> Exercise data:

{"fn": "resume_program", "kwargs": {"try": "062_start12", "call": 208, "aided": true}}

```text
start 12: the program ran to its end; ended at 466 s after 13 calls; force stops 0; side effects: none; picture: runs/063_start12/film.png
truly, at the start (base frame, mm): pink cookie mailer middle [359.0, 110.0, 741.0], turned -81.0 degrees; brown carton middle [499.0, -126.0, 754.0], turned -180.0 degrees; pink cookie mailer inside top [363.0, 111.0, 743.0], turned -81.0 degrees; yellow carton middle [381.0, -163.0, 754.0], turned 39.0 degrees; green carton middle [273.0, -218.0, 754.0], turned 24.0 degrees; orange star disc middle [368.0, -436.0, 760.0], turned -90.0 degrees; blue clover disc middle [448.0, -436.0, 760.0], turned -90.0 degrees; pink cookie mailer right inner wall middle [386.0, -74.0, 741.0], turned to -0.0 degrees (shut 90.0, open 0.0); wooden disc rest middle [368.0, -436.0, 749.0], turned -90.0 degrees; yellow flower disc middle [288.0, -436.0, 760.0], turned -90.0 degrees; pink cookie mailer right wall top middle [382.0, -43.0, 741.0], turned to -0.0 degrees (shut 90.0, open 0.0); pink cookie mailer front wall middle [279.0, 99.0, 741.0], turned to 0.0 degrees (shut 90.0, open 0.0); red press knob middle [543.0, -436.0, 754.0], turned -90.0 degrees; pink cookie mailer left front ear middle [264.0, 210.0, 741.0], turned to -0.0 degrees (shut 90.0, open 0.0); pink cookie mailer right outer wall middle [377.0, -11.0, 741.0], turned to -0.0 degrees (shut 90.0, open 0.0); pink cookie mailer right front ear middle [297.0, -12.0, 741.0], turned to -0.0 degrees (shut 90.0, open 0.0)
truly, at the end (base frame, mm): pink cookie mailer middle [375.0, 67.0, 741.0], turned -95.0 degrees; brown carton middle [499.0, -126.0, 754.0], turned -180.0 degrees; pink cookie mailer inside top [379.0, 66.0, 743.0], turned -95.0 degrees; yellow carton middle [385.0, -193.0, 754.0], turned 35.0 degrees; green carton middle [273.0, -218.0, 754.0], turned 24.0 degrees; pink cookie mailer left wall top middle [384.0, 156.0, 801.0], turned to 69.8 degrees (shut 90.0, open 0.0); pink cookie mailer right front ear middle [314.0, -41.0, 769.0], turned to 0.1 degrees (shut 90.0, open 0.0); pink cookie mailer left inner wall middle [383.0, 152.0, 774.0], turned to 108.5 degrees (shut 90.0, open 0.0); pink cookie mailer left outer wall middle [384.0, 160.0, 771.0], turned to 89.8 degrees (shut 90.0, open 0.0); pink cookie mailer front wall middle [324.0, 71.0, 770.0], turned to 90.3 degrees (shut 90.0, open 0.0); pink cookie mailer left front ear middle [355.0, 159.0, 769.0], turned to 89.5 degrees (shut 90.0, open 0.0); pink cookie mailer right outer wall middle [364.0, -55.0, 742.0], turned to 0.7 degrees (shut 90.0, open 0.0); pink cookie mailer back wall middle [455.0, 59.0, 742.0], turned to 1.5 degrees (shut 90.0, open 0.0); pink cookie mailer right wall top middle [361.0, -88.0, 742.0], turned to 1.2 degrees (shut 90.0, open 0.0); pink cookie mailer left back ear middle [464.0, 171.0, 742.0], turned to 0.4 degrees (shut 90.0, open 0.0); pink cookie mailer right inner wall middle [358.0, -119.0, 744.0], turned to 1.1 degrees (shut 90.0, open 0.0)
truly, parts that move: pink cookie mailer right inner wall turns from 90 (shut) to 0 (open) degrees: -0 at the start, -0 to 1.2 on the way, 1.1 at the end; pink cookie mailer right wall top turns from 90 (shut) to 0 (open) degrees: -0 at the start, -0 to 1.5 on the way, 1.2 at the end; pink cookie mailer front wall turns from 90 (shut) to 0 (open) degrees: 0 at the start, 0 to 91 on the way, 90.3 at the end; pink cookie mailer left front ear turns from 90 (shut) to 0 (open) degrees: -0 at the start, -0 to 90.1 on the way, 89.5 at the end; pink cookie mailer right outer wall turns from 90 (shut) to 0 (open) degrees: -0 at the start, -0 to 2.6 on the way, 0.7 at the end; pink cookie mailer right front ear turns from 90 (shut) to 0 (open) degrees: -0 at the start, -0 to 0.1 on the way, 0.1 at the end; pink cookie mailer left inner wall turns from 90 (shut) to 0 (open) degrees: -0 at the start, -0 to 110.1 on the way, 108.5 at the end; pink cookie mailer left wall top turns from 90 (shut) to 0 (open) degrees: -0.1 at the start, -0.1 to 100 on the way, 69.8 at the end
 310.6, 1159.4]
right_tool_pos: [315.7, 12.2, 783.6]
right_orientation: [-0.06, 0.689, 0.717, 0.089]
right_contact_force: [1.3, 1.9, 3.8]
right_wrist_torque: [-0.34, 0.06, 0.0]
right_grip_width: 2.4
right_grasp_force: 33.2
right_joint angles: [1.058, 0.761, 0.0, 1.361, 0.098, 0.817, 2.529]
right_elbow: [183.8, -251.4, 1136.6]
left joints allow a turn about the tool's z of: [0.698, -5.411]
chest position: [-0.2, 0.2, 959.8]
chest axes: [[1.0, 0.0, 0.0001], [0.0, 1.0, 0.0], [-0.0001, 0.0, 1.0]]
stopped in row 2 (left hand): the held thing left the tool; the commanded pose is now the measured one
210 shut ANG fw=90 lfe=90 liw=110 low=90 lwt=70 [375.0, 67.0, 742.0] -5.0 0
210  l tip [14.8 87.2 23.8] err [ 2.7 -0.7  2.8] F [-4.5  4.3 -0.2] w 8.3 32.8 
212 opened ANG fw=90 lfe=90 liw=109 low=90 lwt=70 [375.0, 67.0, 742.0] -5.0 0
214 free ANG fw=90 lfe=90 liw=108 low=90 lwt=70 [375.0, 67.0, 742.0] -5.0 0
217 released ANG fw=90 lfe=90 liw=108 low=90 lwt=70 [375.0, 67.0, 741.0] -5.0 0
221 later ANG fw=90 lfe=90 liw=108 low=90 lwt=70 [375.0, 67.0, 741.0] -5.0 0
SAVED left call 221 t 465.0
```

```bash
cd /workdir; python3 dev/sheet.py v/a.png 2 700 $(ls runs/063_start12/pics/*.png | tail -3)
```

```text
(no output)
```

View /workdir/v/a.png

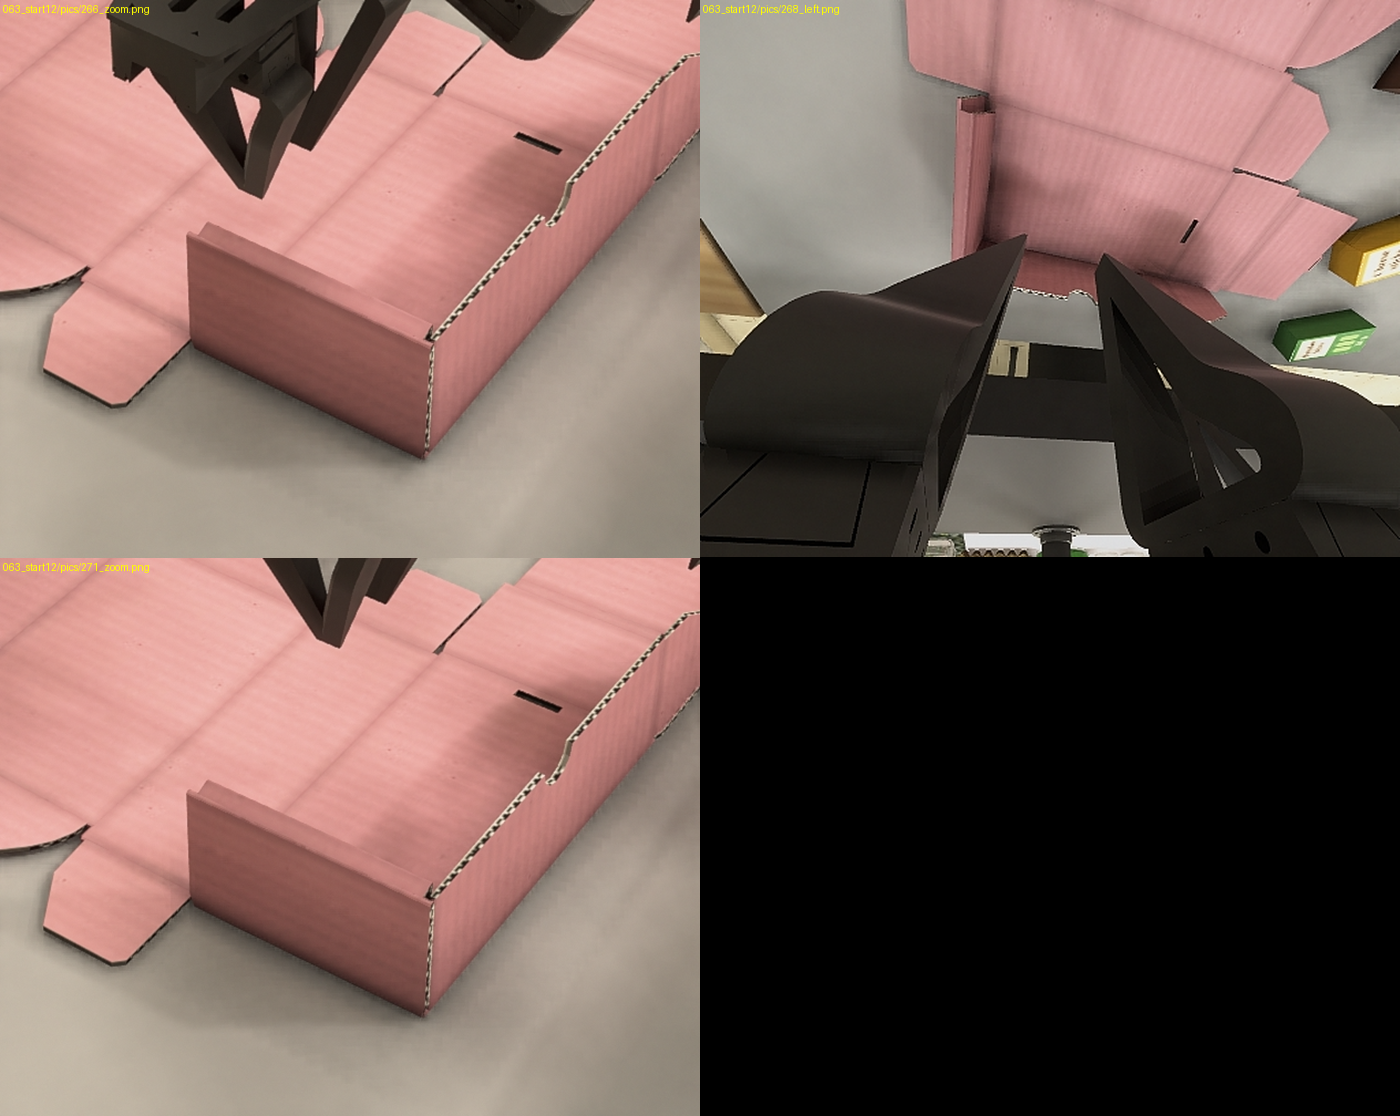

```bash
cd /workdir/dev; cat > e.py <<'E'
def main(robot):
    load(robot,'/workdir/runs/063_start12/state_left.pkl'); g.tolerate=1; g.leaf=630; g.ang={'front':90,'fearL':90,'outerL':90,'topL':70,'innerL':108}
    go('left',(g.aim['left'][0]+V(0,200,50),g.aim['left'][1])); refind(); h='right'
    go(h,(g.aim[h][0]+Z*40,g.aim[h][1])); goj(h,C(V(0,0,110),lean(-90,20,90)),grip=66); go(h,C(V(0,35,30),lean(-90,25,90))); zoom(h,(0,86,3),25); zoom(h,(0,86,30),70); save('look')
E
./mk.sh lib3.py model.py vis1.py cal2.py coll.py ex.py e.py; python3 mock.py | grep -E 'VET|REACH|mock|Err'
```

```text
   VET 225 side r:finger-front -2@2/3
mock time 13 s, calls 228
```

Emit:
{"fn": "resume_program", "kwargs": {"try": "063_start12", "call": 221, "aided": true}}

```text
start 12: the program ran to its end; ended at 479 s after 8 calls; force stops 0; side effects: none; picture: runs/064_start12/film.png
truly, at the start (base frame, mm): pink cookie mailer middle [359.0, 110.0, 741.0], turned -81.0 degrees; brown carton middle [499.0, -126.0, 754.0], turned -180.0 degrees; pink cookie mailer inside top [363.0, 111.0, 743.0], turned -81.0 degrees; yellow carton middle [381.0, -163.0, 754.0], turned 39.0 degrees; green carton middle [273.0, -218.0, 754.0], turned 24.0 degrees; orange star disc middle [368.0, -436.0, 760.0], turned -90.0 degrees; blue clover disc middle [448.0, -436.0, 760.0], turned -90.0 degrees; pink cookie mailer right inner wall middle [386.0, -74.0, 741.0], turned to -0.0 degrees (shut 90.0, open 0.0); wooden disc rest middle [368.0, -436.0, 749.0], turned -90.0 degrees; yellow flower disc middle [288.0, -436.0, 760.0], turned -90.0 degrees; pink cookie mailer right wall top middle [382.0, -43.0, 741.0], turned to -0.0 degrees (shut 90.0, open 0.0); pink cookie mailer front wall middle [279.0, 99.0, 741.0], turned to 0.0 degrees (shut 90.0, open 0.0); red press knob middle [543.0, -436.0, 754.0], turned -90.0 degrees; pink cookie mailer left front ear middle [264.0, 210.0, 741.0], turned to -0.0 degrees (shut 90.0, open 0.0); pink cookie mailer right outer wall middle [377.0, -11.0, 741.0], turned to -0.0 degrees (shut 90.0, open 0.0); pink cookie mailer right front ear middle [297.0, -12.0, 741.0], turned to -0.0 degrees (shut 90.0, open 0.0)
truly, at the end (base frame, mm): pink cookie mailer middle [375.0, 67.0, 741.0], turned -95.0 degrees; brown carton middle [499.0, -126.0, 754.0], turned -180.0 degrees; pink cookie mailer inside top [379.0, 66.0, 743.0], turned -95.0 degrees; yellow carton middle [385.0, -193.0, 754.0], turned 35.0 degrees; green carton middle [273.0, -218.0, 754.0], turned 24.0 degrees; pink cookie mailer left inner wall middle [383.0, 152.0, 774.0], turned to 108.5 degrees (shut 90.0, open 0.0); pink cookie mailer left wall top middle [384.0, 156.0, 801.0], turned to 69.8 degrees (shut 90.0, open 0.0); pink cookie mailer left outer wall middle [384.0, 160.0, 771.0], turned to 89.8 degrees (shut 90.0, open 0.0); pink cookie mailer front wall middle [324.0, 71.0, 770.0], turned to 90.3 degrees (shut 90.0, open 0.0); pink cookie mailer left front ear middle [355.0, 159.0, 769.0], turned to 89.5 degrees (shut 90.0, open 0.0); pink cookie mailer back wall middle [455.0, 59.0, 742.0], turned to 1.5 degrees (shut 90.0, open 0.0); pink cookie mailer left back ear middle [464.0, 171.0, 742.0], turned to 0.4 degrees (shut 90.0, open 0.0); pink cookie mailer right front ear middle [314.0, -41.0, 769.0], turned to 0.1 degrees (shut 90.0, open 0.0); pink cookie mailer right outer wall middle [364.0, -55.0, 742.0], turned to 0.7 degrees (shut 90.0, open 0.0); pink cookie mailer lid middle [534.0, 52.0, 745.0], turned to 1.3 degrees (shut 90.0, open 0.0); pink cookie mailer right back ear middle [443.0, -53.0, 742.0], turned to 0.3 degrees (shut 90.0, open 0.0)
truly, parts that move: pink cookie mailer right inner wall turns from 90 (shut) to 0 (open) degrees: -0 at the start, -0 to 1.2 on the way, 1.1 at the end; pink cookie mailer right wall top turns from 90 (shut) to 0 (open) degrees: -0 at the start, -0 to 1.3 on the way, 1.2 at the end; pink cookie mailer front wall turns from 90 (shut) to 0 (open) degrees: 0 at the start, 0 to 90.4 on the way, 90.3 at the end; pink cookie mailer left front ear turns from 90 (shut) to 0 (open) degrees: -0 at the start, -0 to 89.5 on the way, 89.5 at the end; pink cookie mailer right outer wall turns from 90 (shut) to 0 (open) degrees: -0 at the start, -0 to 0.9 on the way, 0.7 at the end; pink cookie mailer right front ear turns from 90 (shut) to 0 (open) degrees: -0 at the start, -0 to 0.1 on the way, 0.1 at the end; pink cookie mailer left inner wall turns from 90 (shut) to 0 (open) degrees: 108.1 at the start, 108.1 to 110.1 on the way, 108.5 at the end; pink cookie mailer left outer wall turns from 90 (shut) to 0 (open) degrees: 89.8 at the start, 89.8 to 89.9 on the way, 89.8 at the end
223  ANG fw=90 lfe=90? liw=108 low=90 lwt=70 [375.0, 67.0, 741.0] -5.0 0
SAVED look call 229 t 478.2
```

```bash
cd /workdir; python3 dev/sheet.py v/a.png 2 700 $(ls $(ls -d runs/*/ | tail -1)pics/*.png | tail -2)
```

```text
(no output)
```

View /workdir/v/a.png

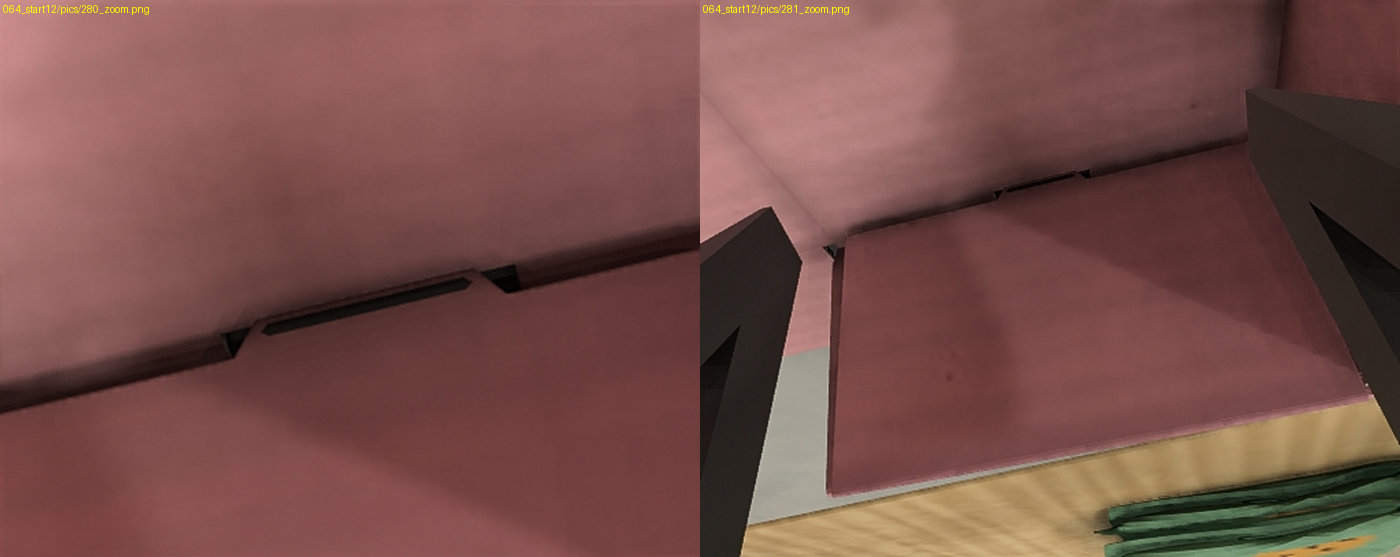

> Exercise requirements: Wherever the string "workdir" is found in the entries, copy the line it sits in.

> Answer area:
cd /workdir; python3 dev/sheet.py v/a.png 2 700 $(ls runs/063_start12/pics/*.png | tail -3)
View /workdir/v/a.png
cd /workdir/dev; cat > e.py <<'E'
    load(robot,'/workdir/runs/063_start12/state_left.pkl'); g.tolerate=1; g.leaf=630; g.ang={'front':90,'fearL':90,'outerL':90,'topL':70,'innerL':108}
cd /workdir; python3 dev/sheet.py v/a.png 2 700 $(ls $(ls -d runs/*/ | tail -1)pics/*.png | tail -2)
View /workdir/v/a.png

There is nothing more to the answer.